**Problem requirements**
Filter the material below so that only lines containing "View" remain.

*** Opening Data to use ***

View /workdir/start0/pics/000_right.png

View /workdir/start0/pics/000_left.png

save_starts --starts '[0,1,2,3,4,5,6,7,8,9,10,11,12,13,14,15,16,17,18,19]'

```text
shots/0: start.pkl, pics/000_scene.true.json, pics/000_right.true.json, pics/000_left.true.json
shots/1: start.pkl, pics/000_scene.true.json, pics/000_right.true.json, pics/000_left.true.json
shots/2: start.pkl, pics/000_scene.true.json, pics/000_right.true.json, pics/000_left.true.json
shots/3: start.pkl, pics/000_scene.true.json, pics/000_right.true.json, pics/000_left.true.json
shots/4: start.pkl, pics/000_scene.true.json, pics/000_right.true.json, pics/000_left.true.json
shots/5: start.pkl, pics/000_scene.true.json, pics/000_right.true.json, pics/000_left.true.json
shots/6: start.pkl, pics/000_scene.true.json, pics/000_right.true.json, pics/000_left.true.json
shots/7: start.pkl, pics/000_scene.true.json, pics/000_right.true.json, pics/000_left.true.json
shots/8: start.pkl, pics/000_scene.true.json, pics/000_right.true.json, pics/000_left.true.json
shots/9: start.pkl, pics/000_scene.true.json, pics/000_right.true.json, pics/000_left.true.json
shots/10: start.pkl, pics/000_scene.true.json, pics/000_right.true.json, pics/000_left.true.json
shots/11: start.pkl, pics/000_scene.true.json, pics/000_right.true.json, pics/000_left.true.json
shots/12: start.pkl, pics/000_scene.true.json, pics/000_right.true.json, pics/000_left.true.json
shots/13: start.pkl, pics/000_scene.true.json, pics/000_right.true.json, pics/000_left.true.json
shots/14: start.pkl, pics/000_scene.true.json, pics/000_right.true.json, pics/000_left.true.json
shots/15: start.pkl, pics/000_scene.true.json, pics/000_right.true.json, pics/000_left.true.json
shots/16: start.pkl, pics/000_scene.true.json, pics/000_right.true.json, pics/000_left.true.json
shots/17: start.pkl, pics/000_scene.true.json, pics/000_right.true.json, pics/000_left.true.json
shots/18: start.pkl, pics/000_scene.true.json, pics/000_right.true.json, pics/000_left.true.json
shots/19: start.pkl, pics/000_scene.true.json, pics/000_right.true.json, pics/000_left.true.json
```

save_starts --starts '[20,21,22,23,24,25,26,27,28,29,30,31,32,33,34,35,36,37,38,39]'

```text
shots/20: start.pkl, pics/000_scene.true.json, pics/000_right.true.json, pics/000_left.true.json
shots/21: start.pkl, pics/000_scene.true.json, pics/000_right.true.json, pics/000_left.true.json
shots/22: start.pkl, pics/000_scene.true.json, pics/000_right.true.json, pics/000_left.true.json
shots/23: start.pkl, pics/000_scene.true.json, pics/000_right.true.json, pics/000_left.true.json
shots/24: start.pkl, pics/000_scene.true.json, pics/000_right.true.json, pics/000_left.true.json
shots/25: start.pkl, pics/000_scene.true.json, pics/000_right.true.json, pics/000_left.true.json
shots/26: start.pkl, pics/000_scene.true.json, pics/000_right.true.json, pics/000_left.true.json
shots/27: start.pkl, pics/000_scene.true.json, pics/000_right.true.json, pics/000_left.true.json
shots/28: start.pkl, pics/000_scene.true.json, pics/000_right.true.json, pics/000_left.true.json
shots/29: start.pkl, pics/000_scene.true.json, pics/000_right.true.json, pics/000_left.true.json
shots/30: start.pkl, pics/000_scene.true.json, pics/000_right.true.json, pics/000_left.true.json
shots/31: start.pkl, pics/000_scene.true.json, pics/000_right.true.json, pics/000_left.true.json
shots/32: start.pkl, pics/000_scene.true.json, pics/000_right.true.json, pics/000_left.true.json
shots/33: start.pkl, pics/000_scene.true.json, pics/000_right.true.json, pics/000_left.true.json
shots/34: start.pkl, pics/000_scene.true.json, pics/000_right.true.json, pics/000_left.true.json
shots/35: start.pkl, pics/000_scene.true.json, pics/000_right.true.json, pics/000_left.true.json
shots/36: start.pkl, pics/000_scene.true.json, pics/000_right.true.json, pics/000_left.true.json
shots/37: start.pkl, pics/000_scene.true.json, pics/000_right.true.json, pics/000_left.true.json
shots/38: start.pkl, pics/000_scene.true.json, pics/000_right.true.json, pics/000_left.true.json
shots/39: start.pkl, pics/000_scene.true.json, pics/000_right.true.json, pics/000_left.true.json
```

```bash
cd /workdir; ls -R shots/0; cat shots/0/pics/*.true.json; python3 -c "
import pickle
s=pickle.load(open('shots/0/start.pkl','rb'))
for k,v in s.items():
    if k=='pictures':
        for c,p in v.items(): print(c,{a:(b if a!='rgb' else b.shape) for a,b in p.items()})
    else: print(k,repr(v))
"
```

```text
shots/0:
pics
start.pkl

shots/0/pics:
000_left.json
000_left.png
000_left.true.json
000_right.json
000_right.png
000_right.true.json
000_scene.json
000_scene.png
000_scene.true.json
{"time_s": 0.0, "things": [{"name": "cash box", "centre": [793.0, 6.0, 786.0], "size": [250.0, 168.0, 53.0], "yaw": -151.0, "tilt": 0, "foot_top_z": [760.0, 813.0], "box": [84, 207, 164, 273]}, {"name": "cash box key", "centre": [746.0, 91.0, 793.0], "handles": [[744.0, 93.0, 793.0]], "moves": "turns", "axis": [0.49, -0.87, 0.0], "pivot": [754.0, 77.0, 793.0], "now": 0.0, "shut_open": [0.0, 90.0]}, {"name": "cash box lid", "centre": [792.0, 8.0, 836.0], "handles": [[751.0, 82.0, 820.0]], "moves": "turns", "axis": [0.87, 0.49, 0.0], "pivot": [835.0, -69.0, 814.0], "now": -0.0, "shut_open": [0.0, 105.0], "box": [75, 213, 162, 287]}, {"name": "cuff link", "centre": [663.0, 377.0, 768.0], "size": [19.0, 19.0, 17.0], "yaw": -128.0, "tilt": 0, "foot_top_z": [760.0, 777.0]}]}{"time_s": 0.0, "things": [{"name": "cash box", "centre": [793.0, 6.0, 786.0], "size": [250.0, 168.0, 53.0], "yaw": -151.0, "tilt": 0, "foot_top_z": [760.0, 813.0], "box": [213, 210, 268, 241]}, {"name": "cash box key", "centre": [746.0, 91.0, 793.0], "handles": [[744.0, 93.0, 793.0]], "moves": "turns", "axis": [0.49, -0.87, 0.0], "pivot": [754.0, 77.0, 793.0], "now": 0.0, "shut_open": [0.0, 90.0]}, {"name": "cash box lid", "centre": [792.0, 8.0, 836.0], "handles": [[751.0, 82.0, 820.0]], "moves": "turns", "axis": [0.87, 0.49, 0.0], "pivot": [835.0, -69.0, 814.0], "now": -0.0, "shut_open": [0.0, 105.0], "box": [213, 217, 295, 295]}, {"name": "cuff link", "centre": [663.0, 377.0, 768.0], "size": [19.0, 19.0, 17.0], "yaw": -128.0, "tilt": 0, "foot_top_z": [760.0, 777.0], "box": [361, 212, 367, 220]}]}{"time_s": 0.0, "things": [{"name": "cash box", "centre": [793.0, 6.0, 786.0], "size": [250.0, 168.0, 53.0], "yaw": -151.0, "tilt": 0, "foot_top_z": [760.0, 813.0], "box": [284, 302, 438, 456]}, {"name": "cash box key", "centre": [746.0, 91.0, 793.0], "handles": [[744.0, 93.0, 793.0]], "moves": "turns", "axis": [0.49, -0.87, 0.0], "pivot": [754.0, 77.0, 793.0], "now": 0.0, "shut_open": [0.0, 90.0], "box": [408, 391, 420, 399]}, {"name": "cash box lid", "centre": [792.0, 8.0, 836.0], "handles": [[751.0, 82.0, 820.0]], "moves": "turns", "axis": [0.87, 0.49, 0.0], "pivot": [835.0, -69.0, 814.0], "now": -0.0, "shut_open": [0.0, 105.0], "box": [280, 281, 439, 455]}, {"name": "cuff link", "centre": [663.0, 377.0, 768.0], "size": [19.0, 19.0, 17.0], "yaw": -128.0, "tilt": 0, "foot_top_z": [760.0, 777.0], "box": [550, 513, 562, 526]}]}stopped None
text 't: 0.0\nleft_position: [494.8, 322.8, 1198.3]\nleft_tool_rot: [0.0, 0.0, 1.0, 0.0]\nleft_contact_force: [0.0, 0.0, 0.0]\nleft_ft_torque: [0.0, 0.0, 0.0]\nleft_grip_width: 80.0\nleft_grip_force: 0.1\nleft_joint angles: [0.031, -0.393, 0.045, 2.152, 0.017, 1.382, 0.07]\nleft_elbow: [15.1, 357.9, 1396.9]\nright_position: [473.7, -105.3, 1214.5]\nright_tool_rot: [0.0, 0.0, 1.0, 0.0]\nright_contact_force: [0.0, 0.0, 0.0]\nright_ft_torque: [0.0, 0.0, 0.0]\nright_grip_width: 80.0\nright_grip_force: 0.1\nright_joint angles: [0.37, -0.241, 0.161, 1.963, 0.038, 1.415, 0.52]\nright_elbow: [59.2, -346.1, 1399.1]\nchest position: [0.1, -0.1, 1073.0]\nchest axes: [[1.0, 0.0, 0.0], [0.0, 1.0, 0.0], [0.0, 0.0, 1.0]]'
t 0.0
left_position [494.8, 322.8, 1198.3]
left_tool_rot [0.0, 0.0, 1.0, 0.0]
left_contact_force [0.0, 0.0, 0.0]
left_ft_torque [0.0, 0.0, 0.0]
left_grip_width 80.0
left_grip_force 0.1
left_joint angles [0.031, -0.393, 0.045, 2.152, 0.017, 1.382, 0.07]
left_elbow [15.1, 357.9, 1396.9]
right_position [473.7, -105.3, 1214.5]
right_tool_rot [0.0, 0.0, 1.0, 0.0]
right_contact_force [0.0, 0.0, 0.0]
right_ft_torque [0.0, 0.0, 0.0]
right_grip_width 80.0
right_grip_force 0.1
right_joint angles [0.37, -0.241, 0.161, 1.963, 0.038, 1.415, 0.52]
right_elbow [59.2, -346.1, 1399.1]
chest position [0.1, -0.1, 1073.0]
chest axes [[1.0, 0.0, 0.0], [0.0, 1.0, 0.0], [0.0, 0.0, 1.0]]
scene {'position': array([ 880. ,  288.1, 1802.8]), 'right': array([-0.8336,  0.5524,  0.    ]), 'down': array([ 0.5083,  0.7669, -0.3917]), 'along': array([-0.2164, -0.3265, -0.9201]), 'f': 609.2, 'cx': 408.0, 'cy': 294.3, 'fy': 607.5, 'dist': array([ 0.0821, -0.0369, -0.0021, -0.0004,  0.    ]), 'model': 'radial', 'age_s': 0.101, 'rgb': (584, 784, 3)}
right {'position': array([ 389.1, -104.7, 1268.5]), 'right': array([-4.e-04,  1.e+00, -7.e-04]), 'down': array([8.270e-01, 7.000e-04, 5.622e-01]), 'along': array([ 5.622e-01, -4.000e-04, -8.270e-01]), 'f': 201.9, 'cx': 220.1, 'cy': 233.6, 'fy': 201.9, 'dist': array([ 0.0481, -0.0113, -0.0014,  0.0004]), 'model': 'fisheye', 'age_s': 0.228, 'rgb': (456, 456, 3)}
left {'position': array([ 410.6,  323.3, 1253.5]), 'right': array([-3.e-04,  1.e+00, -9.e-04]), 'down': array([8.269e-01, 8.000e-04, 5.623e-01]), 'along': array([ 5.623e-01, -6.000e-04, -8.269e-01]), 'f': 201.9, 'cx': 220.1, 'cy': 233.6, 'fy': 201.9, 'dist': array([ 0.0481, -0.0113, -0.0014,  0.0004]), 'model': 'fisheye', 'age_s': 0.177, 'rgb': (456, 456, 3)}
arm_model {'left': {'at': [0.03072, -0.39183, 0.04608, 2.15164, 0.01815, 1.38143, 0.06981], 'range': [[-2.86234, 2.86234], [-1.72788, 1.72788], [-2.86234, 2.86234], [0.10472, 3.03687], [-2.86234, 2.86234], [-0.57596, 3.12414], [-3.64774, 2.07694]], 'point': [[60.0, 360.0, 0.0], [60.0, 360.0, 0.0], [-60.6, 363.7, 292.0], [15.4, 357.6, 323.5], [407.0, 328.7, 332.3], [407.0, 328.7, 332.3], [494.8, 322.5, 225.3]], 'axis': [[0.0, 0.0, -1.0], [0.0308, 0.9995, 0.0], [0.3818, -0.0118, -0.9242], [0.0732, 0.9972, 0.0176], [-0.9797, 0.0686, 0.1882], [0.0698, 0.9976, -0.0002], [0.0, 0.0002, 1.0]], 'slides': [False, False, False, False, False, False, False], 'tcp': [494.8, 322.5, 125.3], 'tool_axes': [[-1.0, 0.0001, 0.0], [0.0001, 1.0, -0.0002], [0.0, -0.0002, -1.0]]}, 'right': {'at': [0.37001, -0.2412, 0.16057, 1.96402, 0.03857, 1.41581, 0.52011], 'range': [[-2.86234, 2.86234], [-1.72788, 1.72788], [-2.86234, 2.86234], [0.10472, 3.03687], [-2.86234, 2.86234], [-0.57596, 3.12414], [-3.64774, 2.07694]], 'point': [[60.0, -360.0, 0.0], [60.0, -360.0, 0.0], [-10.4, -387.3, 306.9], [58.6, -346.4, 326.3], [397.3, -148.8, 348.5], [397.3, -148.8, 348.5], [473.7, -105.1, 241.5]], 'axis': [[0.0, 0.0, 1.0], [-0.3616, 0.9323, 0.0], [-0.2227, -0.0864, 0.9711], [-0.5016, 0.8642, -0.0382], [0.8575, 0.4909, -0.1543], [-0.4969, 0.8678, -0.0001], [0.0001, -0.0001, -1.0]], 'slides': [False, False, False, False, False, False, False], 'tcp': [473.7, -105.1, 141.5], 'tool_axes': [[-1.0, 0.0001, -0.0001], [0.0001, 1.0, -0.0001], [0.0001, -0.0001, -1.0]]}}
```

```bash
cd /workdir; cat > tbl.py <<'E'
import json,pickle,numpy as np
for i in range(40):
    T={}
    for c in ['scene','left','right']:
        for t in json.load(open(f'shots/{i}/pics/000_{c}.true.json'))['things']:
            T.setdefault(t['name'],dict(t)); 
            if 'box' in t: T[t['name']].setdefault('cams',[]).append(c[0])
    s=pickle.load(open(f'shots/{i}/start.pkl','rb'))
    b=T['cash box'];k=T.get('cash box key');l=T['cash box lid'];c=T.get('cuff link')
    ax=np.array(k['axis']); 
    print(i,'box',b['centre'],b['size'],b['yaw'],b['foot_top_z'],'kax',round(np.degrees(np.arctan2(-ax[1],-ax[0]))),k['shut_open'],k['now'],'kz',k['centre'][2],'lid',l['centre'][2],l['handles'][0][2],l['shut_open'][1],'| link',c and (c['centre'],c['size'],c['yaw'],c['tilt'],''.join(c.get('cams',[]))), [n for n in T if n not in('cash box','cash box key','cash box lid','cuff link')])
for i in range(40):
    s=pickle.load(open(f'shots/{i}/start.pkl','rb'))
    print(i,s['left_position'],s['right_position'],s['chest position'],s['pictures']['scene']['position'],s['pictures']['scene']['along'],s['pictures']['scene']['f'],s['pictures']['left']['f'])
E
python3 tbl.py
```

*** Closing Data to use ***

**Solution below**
View /workdir/start0/pics/000_right.png
View /workdir/start0/pics/000_left.png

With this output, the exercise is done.